Потом я думала о судьбе, и о жизни, и о том, что, если бы Ванесса не заставила меня впервые пойти на риск – тогда, в июне, – я сидела бы сейчас дома с Шоном, а не здесь, в горах, и не ощущала бы вкус свободы на языке, ее пульсацию в венах. А потом вспомнила порвавшийся презерватив и поняла – от судьбы тоже много чего зависит. Но не все, как утверждает мой отец.
К тому времени, когда я наконец поднялась с насиженного места, солнце скрылось за верхушками соседних гор. Сверившись с картой, я увидела на пути развилку. Я повернулась к Рику, чтобы спросить совета, но он собирал вещи, намереваясь вернуться туда, откуда пришел.
– Ты меня тут одну оставишь?
– Повсюду натыканы камеры. Ты под присмотром.
– Вот как ты заговорил?
– Следую протоколу. Я должен пробыть здесь до заката. Увидимся утром!
– Ну ты и засранец, Рик!
– Работа у меня такая. Предпочел бы снимать фильмы Спилберга, если тебе от этого легче.
Сказав это, он ушел, и я осталась уже совсем одна.
Одна. У дорожной развилки. Два пути. Один выбор. Символ, понятный даже мне.

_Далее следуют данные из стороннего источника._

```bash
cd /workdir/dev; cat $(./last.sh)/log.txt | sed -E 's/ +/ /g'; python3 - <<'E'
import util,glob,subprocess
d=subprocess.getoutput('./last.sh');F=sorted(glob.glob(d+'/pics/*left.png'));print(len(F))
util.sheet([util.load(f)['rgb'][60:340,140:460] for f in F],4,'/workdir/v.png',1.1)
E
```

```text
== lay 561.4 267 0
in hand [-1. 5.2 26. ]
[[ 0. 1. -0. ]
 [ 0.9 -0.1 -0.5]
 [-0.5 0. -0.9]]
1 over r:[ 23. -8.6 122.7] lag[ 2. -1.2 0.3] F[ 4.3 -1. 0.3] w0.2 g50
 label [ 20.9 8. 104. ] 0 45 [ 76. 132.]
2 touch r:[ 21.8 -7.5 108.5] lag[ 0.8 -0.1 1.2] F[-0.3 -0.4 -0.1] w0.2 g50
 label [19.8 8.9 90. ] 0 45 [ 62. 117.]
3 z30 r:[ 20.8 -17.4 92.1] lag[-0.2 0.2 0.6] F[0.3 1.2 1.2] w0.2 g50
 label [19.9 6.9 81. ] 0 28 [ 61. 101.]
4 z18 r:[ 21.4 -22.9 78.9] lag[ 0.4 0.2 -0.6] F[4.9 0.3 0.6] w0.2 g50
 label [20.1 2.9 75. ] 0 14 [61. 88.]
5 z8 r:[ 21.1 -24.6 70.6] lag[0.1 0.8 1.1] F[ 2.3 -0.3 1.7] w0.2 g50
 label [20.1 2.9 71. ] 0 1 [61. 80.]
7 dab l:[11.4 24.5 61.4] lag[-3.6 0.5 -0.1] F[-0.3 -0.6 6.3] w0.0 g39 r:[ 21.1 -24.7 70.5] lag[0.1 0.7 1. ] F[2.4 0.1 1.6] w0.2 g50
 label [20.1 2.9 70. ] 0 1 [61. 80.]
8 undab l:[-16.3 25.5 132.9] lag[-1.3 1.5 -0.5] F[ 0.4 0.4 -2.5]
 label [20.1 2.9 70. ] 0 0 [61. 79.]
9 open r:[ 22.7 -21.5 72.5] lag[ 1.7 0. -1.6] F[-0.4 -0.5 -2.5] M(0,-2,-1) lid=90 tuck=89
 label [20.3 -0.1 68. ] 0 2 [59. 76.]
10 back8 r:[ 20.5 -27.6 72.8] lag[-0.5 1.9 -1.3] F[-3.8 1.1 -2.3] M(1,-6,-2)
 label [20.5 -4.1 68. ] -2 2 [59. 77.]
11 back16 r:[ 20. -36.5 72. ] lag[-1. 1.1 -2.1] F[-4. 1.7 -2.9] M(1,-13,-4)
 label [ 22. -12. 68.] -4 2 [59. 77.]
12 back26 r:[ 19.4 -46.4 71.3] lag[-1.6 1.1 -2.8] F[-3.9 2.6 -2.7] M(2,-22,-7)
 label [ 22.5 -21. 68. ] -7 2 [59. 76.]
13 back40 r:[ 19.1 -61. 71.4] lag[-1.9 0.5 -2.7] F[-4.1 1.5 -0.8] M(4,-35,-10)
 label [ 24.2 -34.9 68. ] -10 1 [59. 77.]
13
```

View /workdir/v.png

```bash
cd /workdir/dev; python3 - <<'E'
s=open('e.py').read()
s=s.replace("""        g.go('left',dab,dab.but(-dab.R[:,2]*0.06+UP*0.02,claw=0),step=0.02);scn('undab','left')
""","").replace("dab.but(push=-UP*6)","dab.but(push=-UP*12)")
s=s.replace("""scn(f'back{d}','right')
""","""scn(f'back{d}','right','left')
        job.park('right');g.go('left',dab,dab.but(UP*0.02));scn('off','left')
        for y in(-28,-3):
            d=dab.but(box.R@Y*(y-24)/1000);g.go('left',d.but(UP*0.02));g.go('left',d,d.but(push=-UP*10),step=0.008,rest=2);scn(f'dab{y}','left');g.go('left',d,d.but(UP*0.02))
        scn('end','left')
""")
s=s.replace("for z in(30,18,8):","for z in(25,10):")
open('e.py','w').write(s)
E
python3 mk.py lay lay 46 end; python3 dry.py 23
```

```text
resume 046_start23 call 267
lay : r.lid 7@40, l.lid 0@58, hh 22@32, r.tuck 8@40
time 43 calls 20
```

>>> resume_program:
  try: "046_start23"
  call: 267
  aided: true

Я смотрела на карту, пока солнце окончательно не опустилось за горизонт. Какой путь выбрать? Я понятия не имела, что ждет слева, что справа. Вот когда философия отца успокоила бы меня: не важно, каким будет мой выбор, потому что обе дороги, по всей видимости, приведут меня к Никки, к жилью, пище и теплому душу. А может быть, и нет. Но тогда выбор был важен. Свернуть влево или вправо, свернуть верно или неверно, Шон или Тео, прежняя жизнь или новая? Если мы всегда выбираем путь наименьшего сопротивления, если мы поддаемся бездействию, если мы никогда не хотим брать ответственность за свой выбор, – как мы можем ощутить триумф победы или чувство вины из-за поражения?
И все же я не могла сделать выбор. Я смотрела и смотрела на карту, по большому счету ничего не видя, а потом подняла глаза и поняла, что стемнело. Тьма по обе стороны развилки.
Гора, окутанная тьмой, – совсем, совсем не то, что гора в лучах дневного света. У вас нет восприятия глубины, нет ориентации, нет видения предметов, на которые вы можете наступить и в которые можете провалиться. Жилка на моей шее забилась, и я изо всех сил старалась дышать, как учил меня Олли. Я вспомнила про налобный фонарь, включила его и инстинктивно полезла было за телефоном, чтобы экран лучше освещал мой путь. Но, конечно же, телефон у меня забрали, как и все остальное.